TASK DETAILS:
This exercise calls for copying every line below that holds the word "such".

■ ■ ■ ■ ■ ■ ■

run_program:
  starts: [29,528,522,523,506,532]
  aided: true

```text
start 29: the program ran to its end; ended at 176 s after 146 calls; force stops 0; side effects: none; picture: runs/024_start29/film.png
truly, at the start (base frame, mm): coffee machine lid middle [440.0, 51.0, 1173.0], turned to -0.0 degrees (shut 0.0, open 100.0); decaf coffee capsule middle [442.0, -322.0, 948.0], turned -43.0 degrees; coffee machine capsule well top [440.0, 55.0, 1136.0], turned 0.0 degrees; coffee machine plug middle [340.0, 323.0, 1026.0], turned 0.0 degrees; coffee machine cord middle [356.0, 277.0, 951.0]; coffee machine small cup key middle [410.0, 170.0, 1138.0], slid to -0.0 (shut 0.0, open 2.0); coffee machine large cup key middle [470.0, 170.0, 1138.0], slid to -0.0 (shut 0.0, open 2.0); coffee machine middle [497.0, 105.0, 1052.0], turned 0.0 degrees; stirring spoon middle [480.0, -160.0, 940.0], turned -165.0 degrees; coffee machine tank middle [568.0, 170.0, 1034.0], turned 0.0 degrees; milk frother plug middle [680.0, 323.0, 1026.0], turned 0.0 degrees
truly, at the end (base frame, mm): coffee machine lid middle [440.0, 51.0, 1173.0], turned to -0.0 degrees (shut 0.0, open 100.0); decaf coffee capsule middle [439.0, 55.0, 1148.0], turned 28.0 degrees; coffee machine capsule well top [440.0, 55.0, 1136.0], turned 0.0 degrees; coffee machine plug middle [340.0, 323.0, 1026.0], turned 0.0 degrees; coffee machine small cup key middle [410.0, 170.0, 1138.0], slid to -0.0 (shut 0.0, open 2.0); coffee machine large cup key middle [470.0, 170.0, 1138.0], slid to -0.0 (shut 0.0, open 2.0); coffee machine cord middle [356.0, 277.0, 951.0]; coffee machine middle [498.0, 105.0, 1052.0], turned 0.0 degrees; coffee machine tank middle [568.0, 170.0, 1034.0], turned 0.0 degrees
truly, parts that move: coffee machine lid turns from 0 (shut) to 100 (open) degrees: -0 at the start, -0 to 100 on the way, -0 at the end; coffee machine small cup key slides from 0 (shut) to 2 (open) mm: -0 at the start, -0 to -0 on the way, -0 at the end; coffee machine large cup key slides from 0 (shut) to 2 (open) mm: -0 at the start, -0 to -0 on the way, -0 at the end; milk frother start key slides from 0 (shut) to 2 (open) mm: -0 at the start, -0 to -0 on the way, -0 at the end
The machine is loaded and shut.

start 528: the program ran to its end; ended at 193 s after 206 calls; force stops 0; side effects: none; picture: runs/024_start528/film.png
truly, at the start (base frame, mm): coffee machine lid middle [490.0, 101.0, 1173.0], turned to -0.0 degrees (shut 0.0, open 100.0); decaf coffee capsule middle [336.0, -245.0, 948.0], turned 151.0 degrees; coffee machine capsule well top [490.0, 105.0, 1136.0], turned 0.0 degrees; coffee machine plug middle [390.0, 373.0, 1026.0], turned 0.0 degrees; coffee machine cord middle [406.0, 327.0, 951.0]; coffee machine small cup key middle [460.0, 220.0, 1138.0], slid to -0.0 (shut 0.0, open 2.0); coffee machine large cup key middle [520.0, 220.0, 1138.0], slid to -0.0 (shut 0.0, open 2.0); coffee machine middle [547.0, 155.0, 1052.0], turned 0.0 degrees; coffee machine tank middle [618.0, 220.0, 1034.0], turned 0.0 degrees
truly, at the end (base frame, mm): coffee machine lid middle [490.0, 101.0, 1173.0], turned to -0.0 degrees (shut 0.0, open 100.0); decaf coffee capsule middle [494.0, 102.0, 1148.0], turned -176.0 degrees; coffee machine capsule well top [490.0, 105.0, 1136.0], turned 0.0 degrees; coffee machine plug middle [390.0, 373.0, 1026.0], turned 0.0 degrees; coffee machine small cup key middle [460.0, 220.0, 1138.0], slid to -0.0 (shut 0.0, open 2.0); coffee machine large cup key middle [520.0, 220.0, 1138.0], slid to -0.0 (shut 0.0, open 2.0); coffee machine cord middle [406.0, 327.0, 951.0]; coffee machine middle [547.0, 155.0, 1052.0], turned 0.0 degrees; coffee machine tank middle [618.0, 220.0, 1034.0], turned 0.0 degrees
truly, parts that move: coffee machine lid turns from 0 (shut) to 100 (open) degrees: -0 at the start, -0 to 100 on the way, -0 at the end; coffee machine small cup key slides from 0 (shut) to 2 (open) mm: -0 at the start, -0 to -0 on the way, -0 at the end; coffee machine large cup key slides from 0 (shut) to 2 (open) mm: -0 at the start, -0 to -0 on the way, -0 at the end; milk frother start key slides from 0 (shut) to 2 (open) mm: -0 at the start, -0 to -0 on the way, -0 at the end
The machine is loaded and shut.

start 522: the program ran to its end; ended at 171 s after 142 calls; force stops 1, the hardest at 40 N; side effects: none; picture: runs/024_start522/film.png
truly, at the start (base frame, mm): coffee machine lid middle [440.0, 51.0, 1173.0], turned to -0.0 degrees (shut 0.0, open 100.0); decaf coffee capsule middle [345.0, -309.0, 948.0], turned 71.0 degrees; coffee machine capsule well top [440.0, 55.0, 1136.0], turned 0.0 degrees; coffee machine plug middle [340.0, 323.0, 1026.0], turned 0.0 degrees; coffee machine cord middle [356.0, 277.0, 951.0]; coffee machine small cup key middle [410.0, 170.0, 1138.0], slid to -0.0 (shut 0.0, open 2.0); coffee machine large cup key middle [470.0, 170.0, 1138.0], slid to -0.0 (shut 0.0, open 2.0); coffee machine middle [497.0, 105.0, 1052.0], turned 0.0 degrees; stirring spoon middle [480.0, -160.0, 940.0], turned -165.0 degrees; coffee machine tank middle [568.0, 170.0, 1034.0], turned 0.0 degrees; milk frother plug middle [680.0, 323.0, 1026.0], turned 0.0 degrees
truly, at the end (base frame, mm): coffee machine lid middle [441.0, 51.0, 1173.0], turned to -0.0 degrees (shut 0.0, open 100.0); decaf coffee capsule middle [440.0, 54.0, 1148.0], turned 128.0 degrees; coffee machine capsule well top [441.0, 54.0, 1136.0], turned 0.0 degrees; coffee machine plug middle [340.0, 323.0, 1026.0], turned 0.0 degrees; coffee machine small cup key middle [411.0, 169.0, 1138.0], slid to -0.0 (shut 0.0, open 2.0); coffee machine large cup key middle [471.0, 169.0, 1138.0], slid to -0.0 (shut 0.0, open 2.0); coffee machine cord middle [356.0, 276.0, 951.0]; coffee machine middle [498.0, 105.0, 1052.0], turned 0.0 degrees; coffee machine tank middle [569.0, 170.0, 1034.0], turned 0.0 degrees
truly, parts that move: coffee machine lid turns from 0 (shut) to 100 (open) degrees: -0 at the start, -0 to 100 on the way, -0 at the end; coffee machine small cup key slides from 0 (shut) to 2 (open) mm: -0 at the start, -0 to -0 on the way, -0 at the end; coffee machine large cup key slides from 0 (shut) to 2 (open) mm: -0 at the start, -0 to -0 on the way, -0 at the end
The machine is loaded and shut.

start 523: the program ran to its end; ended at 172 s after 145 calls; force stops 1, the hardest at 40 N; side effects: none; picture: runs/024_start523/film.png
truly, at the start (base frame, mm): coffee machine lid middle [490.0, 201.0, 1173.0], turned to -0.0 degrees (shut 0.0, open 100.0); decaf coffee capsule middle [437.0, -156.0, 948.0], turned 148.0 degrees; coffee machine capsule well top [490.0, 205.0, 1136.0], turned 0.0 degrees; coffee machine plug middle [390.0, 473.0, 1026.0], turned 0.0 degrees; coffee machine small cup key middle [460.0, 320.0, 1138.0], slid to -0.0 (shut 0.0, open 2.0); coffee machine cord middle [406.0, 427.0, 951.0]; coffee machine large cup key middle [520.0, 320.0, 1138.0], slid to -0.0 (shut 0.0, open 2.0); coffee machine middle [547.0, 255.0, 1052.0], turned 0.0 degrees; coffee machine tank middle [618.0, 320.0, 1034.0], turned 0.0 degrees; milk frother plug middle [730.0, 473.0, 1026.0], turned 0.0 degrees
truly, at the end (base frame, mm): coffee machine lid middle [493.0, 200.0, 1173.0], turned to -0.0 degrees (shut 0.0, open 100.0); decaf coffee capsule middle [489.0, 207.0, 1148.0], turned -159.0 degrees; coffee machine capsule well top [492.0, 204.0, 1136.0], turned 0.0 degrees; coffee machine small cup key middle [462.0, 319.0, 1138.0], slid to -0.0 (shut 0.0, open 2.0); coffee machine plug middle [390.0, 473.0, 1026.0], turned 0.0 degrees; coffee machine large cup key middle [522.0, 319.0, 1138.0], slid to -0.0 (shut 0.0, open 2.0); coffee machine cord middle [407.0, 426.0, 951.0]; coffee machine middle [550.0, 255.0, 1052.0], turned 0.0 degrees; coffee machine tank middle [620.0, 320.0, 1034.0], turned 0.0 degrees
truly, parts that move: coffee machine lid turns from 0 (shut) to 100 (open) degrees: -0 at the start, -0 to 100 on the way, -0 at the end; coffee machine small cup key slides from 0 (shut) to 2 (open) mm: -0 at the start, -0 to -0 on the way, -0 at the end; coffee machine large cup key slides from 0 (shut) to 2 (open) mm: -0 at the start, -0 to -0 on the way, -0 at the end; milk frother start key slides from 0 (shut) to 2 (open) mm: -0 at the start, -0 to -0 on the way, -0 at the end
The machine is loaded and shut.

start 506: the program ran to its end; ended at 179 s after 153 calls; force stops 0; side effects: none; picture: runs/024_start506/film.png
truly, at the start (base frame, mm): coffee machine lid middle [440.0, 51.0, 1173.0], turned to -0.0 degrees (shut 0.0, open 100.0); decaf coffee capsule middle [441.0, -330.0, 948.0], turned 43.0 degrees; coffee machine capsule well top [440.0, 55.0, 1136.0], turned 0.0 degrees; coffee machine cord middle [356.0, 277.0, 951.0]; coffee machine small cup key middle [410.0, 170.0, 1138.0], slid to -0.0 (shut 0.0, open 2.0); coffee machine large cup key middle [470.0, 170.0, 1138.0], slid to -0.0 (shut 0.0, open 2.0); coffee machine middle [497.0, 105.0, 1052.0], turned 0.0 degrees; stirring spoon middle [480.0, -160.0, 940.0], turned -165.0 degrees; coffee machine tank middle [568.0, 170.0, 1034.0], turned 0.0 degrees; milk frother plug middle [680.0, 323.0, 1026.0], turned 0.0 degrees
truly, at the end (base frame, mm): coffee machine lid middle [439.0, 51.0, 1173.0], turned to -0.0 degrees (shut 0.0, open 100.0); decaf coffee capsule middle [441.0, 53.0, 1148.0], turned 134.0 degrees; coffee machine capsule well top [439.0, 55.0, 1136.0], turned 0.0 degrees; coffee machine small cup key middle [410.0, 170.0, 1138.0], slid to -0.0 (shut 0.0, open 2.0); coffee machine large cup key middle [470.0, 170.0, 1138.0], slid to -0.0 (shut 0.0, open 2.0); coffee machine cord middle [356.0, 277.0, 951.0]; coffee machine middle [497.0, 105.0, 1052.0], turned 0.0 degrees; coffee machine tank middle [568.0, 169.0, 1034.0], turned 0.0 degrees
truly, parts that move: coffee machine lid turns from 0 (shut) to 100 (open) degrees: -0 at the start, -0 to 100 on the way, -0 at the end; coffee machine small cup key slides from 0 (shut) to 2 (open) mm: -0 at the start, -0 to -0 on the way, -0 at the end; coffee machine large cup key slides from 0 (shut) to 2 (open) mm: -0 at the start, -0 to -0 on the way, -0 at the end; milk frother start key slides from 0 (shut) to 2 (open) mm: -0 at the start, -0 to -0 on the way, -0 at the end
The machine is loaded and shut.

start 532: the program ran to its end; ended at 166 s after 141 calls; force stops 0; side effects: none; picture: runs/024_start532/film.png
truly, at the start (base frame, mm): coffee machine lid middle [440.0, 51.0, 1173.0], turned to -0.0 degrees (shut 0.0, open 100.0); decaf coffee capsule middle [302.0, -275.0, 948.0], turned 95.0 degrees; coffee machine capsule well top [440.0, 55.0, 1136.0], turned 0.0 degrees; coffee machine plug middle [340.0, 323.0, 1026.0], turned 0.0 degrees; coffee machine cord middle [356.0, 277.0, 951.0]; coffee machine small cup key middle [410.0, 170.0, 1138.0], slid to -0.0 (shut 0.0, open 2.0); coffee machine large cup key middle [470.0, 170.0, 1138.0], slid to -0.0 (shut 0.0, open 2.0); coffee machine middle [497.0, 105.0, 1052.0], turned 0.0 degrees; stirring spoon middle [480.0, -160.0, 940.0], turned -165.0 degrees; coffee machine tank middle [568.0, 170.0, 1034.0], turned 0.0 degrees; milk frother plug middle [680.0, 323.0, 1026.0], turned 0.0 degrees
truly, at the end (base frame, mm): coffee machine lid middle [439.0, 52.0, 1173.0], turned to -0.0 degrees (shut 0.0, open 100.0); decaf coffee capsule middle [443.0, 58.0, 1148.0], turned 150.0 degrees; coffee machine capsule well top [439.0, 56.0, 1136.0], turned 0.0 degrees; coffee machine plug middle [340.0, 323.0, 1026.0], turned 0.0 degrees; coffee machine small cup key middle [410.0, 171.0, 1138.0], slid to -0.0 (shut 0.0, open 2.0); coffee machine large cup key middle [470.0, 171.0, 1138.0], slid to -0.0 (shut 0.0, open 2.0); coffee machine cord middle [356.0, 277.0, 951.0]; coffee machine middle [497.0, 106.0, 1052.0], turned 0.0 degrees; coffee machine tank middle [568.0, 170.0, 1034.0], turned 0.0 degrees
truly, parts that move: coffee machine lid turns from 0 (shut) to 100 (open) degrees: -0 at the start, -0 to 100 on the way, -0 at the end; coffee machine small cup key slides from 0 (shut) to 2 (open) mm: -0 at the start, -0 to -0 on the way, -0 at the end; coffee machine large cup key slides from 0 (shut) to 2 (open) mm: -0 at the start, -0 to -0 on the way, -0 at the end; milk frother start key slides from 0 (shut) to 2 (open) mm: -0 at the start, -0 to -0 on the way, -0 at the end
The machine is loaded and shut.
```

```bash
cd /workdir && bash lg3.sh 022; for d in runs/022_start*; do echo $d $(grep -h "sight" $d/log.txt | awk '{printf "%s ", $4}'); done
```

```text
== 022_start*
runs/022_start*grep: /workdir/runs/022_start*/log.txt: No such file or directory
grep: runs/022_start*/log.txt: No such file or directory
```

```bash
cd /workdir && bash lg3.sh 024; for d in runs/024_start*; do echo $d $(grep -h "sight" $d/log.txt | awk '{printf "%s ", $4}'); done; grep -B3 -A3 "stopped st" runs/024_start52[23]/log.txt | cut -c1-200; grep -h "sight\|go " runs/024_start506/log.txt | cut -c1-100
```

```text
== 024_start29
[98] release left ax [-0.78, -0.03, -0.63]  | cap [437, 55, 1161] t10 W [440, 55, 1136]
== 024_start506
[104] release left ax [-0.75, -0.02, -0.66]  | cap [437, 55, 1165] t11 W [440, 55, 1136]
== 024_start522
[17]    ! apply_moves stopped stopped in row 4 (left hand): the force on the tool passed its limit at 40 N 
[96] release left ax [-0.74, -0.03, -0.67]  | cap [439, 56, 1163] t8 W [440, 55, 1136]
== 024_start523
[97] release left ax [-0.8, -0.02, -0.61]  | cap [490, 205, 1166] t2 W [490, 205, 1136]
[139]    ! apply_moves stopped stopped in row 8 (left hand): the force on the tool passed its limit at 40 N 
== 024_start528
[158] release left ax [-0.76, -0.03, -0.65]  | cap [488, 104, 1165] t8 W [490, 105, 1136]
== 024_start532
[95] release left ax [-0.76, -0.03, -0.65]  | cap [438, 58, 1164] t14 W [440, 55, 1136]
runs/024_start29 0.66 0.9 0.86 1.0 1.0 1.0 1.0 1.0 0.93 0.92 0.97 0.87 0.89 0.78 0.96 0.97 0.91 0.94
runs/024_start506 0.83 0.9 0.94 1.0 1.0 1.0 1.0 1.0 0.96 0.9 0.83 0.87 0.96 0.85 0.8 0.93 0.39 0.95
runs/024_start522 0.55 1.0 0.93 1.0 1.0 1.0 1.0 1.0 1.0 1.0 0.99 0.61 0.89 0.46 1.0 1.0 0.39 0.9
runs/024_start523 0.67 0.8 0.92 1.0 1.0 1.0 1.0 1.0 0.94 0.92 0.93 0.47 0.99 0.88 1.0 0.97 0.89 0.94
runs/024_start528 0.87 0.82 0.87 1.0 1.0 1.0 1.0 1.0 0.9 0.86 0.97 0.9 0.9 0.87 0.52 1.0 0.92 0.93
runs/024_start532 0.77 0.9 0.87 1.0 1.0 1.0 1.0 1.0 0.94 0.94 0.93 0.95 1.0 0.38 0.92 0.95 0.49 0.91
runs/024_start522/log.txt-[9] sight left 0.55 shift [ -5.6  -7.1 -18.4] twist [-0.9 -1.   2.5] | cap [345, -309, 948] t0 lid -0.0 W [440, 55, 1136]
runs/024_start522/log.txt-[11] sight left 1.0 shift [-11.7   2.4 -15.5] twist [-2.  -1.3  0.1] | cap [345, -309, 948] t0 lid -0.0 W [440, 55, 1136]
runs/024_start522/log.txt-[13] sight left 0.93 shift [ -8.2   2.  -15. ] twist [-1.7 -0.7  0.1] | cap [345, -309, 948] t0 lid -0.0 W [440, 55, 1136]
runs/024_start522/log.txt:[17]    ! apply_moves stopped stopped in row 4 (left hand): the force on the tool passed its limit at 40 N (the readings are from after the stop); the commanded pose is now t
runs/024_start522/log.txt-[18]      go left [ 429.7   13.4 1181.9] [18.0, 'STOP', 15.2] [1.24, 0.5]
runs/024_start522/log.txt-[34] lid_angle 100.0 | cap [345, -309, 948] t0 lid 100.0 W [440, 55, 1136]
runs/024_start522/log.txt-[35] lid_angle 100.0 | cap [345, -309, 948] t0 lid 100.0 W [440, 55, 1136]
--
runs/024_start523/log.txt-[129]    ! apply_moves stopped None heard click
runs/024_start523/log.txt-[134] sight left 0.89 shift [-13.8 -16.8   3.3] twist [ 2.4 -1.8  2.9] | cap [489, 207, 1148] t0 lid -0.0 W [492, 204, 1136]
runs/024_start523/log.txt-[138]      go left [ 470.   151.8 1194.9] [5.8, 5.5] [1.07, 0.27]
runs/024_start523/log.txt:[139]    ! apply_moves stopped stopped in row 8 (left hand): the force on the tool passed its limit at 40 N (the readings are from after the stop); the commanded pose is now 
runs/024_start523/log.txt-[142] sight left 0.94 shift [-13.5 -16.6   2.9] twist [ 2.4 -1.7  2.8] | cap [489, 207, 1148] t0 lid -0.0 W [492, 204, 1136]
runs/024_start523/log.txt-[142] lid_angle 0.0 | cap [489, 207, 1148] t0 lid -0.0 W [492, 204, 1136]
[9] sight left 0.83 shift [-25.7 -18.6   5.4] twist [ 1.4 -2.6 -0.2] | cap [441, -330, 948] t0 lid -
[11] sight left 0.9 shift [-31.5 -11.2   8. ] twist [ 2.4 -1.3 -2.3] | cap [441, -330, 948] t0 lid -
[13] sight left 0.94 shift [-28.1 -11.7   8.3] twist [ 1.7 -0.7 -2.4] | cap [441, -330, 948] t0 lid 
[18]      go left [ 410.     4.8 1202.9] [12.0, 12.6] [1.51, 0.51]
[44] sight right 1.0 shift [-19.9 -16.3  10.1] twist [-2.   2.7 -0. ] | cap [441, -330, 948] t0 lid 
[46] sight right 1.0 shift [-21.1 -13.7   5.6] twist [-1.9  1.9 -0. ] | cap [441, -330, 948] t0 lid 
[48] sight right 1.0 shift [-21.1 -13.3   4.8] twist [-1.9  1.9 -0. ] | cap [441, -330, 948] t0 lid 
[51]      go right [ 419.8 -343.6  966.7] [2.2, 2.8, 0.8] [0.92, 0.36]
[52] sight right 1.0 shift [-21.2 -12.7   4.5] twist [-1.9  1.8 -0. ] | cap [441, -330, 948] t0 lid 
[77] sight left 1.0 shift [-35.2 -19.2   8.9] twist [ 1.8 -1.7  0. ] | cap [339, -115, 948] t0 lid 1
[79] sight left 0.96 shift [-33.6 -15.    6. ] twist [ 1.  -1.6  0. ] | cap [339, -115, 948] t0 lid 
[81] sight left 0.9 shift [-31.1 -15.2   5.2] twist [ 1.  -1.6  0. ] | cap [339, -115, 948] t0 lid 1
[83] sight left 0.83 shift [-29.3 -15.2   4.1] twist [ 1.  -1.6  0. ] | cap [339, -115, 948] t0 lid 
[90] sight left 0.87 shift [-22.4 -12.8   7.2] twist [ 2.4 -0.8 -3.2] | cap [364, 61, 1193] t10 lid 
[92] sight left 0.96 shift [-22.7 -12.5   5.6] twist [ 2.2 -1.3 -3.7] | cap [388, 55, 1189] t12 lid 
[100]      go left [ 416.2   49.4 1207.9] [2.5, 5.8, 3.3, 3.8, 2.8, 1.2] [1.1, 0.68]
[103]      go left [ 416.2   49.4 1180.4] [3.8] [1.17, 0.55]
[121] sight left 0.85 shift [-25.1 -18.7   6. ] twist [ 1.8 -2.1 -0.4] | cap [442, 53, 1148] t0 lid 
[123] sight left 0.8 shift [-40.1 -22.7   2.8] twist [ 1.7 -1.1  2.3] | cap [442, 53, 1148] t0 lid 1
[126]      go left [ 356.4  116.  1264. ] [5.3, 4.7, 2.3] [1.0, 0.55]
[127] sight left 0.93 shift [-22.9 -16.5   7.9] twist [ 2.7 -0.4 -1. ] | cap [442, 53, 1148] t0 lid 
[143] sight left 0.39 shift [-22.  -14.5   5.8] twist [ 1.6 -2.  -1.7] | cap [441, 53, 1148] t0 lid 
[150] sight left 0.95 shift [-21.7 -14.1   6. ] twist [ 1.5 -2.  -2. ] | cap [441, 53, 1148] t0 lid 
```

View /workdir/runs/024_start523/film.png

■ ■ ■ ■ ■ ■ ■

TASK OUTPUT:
runs/022_start*grep: /workdir/runs/022_start*/log.txt: No such file or directory
grep: runs/022_start*/log.txt: No such file or directory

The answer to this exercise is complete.